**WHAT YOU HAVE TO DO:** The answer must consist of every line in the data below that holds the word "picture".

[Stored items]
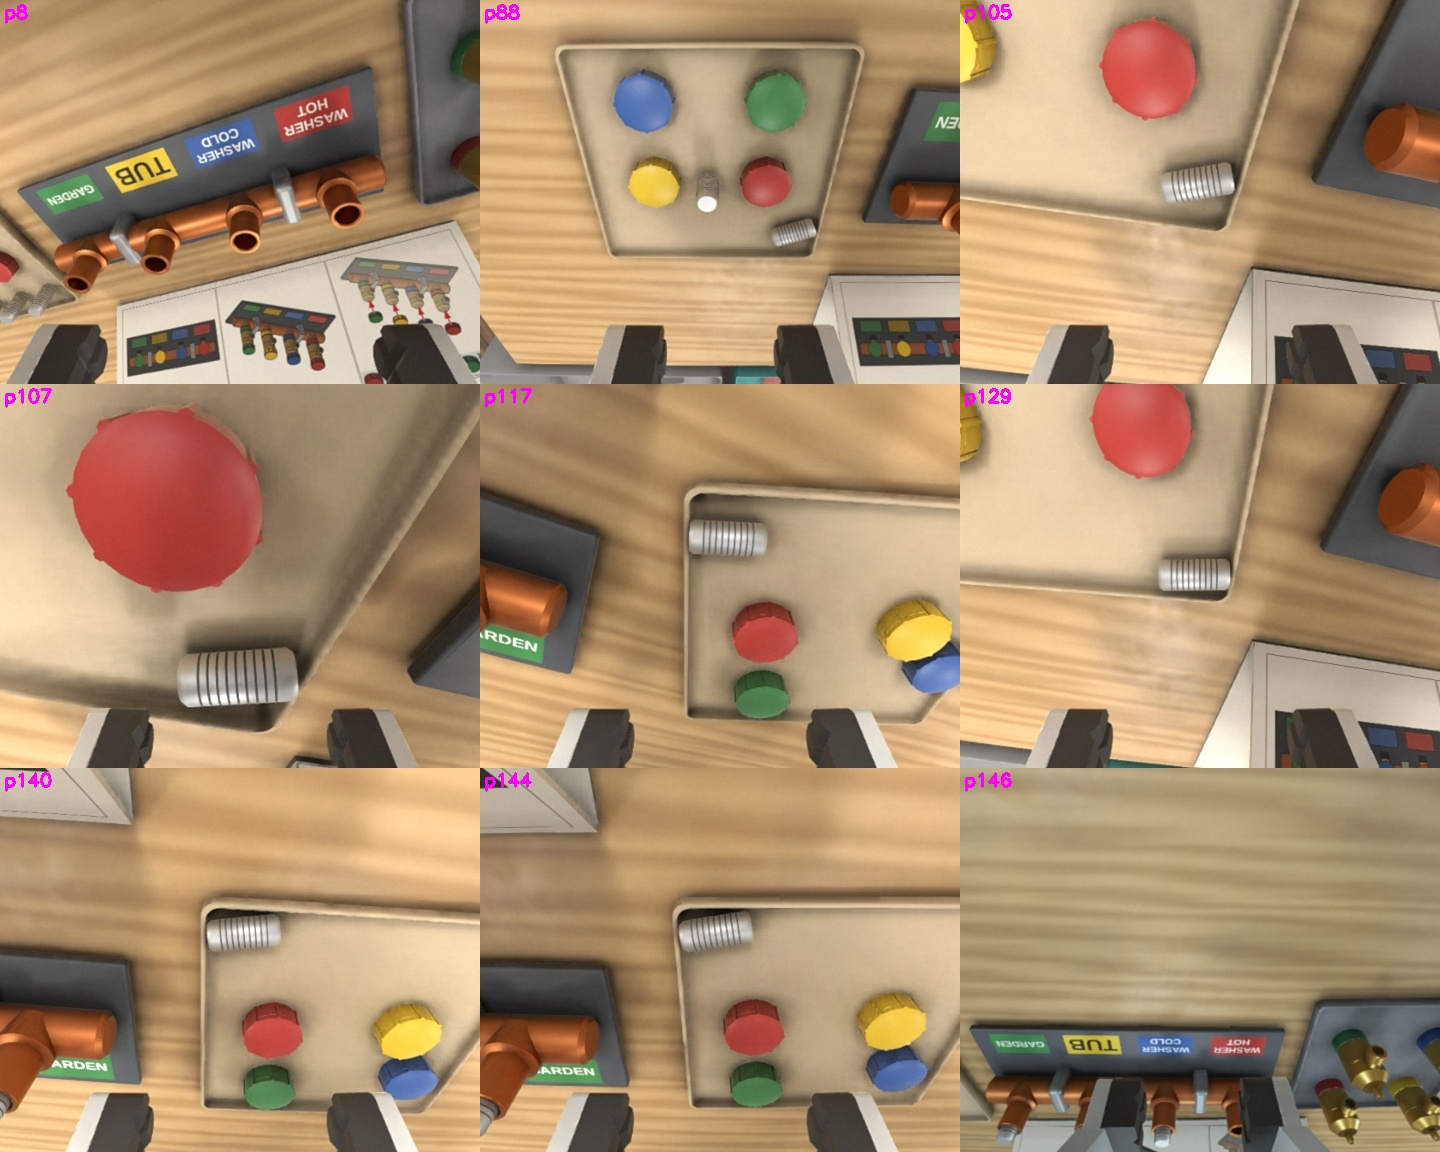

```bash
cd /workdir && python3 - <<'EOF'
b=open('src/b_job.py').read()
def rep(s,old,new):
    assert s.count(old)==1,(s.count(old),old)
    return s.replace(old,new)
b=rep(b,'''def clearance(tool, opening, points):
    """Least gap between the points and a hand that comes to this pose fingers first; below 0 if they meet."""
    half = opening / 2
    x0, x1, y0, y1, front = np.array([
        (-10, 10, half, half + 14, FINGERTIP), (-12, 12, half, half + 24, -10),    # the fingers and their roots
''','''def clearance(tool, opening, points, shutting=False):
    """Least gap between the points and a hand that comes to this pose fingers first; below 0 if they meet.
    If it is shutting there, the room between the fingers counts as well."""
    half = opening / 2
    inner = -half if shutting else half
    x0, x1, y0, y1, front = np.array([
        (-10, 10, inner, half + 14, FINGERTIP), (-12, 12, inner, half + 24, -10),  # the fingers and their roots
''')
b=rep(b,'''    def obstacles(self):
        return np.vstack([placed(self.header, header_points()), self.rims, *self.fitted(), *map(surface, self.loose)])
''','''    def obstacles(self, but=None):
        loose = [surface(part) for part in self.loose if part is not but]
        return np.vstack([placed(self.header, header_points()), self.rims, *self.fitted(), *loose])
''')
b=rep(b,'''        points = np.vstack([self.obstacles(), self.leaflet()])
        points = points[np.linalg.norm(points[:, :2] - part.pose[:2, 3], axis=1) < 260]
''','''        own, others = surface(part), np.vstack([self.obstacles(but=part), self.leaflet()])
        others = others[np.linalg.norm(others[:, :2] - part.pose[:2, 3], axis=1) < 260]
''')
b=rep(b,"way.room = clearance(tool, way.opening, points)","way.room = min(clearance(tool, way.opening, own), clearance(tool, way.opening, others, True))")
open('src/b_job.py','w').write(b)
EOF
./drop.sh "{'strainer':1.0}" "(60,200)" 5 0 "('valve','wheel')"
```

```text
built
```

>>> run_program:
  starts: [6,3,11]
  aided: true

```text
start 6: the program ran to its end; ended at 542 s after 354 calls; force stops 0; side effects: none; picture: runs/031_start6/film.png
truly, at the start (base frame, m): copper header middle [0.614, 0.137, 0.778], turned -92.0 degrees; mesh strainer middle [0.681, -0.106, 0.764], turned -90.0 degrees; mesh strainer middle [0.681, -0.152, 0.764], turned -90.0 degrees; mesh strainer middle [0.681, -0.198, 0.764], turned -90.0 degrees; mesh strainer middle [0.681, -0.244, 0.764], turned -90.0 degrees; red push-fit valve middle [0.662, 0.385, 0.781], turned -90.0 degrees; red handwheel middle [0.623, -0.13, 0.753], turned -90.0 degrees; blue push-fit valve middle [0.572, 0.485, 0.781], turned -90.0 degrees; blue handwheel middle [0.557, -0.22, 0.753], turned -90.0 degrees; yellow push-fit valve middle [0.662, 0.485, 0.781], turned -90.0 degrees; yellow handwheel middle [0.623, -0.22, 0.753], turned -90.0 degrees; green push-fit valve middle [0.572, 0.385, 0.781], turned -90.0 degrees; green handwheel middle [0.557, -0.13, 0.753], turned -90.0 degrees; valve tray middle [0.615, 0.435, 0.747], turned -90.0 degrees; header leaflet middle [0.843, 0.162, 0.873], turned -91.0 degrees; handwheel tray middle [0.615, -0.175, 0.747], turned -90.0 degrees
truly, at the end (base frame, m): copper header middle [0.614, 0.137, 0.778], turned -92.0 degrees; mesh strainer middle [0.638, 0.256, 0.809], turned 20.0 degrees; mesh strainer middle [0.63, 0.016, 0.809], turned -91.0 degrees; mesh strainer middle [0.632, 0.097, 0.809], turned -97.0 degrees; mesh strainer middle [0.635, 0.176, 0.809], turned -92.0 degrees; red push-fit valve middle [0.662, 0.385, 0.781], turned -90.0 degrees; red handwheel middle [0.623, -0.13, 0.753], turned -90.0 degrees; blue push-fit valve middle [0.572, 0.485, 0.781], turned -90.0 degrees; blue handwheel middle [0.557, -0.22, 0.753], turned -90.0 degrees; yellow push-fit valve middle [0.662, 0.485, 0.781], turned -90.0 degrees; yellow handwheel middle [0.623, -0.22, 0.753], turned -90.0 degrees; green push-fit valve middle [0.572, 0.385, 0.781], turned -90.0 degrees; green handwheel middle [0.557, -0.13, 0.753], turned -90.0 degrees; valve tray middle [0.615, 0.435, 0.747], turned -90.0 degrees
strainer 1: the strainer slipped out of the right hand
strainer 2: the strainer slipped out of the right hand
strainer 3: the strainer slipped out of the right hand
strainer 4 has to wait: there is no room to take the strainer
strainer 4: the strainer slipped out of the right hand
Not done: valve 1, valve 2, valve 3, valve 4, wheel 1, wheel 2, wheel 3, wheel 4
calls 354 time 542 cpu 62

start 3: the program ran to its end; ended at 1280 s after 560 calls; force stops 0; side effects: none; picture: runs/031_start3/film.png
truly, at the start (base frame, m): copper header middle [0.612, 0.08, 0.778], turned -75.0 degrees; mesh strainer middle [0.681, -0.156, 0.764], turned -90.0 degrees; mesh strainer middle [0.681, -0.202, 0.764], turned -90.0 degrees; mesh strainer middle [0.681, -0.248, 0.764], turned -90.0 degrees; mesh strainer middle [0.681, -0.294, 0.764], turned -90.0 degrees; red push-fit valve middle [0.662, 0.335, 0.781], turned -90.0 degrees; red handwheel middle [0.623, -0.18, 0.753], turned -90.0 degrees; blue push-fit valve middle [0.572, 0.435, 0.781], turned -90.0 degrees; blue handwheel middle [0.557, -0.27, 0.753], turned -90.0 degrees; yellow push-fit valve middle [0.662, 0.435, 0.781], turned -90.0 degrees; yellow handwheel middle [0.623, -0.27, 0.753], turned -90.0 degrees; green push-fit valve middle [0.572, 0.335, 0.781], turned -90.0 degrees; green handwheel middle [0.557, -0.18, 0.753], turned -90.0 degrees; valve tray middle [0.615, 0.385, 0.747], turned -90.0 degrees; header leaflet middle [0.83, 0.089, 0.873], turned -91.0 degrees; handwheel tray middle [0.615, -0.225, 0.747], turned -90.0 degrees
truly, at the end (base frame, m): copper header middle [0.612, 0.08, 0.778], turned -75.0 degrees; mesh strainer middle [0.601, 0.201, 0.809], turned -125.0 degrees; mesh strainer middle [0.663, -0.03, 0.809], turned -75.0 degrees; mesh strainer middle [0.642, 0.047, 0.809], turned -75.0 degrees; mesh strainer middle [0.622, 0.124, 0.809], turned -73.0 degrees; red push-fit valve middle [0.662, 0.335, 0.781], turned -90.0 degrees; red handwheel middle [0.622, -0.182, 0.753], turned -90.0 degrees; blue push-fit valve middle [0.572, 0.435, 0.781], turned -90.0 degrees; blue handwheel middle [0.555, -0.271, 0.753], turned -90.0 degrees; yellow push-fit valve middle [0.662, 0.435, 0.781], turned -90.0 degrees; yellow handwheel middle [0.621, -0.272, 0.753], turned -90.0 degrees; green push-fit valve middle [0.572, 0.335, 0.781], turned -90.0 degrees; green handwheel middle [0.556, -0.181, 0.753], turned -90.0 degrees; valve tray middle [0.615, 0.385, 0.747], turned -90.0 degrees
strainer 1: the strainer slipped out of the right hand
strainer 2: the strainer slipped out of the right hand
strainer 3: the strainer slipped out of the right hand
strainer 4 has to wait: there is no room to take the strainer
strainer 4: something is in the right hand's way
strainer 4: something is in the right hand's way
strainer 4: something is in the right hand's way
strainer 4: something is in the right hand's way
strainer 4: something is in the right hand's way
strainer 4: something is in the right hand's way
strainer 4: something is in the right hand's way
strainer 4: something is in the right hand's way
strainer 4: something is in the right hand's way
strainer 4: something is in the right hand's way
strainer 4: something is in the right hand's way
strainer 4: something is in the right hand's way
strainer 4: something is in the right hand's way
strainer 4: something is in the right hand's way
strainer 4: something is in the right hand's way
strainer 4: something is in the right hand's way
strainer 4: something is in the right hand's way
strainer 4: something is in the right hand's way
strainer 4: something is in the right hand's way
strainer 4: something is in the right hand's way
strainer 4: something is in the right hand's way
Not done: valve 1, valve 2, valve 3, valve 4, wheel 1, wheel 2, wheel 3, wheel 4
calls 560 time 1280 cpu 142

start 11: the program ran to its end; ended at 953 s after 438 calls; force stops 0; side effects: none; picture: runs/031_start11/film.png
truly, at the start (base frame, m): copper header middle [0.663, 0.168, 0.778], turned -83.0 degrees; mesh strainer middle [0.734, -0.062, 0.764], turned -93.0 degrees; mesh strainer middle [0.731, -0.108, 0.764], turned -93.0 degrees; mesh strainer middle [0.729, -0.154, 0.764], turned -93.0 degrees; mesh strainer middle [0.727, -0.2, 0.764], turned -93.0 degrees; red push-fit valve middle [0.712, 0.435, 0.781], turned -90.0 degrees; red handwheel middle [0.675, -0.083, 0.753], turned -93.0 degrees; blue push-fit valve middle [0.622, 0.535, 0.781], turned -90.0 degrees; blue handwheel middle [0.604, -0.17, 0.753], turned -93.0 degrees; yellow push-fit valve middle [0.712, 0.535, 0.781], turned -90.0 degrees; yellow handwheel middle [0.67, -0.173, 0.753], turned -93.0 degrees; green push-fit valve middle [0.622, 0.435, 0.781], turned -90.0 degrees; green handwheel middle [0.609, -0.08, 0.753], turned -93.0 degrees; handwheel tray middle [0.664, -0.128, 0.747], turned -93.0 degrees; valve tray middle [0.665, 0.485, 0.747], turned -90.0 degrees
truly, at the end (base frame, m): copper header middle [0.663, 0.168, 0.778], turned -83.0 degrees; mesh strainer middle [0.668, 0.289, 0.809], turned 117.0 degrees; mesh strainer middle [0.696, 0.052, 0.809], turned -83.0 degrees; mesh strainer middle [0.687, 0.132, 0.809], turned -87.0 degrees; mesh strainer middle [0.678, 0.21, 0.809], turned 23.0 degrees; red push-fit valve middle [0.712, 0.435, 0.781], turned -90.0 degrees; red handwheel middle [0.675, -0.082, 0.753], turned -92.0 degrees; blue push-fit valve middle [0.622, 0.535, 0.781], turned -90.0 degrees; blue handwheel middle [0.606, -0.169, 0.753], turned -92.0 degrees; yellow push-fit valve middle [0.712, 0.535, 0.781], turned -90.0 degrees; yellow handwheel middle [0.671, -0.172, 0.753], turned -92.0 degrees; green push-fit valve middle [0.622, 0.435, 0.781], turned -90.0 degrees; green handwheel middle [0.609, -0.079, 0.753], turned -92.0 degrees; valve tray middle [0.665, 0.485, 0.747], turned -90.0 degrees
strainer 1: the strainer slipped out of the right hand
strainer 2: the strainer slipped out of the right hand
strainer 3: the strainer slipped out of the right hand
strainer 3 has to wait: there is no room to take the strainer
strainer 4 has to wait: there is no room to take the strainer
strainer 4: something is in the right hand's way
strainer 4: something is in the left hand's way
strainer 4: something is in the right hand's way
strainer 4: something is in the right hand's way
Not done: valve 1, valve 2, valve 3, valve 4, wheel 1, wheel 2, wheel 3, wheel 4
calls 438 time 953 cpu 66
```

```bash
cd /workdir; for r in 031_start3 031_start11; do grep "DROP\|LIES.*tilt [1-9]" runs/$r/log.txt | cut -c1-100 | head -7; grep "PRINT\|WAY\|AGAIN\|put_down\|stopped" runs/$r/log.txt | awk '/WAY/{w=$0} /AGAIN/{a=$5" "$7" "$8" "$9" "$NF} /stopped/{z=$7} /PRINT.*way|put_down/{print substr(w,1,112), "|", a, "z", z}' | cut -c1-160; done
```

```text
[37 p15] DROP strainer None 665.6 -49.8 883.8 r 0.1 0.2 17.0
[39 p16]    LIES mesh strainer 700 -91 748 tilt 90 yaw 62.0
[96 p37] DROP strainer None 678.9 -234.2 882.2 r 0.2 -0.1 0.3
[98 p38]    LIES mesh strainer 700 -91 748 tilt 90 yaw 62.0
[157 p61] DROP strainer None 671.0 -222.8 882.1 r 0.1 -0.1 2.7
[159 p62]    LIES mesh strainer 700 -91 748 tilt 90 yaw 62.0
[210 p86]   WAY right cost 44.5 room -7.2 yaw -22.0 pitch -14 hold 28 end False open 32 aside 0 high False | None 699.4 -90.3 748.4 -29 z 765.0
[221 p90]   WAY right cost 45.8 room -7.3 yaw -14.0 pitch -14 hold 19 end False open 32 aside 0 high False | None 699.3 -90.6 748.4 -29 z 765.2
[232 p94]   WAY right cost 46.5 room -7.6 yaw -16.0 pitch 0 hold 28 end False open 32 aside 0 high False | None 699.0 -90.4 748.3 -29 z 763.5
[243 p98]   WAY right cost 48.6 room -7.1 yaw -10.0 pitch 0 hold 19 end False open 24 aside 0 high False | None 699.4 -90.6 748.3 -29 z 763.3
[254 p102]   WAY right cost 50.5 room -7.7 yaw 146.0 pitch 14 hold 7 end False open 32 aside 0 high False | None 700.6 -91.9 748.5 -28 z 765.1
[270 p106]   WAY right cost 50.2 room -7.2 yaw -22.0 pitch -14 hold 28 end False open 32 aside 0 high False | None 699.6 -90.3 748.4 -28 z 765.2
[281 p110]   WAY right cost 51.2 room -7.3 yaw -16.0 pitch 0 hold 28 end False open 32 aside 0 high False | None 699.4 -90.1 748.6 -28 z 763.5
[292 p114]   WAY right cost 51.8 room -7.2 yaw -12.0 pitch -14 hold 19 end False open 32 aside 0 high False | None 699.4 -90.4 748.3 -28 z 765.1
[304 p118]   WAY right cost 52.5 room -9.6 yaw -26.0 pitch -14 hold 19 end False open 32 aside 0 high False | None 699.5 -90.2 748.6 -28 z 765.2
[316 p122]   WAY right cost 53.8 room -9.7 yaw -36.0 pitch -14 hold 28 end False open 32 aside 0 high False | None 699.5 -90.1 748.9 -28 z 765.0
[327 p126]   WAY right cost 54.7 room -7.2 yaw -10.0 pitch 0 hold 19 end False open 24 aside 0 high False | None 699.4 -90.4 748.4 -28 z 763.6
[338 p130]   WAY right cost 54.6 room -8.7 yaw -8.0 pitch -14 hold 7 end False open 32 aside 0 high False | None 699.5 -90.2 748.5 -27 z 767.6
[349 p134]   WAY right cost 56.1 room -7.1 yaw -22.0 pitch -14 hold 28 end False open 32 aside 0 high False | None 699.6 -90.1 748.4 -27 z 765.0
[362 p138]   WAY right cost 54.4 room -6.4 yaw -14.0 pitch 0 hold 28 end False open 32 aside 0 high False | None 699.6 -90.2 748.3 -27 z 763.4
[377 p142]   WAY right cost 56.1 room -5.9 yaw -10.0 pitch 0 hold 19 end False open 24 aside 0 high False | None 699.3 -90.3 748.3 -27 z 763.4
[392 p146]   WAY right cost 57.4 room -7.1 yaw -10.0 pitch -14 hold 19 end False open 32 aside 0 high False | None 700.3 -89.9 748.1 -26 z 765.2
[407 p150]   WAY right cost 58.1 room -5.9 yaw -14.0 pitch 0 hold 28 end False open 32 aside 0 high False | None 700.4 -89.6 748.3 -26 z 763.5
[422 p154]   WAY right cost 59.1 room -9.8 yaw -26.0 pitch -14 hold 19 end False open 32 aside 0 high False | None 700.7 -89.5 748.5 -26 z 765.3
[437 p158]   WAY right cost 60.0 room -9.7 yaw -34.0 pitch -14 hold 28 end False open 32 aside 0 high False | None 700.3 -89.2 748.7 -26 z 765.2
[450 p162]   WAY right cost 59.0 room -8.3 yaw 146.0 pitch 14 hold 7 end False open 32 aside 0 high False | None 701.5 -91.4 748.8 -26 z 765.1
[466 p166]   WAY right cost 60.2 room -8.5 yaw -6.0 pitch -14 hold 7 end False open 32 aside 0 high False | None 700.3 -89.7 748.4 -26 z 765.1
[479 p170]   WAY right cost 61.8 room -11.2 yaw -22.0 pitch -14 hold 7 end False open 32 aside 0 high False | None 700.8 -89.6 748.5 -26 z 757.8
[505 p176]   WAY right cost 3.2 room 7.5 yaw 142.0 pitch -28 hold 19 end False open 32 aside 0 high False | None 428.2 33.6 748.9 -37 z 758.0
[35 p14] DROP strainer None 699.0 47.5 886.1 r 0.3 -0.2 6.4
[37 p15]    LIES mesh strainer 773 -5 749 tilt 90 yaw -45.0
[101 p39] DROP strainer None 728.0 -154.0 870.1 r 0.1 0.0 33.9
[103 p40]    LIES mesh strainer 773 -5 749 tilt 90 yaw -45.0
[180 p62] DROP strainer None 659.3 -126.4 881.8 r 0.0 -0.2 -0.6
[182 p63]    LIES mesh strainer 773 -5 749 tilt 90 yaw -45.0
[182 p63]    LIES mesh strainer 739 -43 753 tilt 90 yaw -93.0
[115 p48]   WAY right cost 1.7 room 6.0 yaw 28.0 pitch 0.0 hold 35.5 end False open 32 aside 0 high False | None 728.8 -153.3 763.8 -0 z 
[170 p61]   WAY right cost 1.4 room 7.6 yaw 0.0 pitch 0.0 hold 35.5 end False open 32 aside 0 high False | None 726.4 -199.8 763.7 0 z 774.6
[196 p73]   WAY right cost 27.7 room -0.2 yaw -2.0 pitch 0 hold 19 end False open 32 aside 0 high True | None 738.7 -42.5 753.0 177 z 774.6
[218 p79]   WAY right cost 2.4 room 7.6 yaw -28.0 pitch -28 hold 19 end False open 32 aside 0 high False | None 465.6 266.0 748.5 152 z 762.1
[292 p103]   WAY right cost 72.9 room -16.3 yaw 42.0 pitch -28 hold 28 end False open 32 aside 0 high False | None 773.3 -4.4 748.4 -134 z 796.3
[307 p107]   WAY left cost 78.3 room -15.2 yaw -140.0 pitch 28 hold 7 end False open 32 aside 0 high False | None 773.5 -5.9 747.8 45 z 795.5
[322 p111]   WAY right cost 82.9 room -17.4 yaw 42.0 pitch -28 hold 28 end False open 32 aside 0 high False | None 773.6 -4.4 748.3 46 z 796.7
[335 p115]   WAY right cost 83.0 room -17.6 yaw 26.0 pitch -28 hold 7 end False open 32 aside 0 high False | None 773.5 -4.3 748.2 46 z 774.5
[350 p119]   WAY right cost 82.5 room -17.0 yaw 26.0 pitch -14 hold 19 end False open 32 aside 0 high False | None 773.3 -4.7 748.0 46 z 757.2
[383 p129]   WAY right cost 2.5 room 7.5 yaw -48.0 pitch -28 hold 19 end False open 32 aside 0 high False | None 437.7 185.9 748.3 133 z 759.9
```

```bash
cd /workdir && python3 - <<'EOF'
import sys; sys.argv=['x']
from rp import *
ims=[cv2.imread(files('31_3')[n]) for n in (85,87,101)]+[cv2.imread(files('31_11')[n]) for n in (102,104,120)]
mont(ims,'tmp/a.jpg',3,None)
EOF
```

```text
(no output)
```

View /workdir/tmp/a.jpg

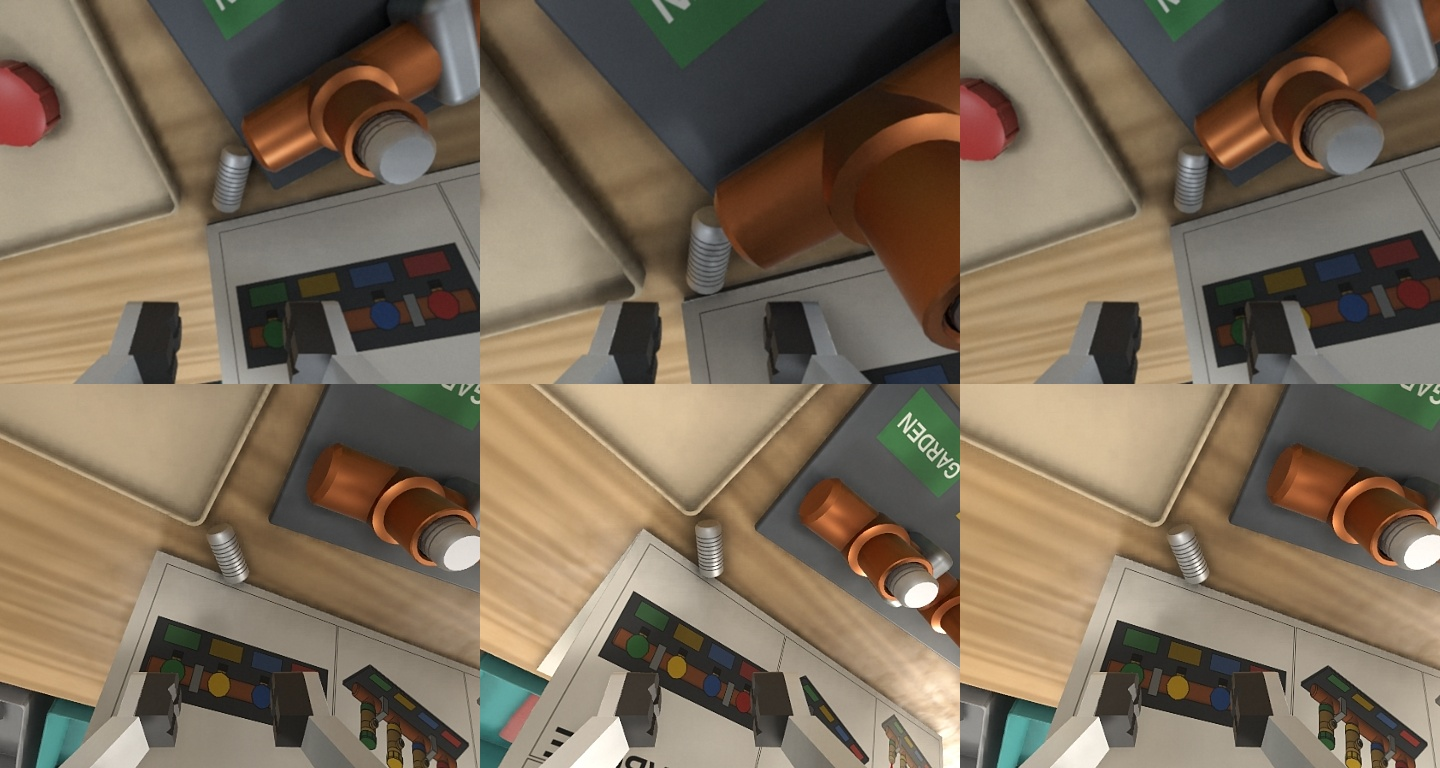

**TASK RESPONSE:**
start 6: the program ran to its end; ended at 542 s after 354 calls; force stops 0; side effects: none; picture: runs/031_start6/film.png
start 3: the program ran to its end; ended at 1280 s after 560 calls; force stops 0; side effects: none; picture: runs/031_start3/film.png
start 11: the program ran to its end; ended at 953 s after 438 calls; force stops 0; side effects: none; picture: runs/031_start11/film.png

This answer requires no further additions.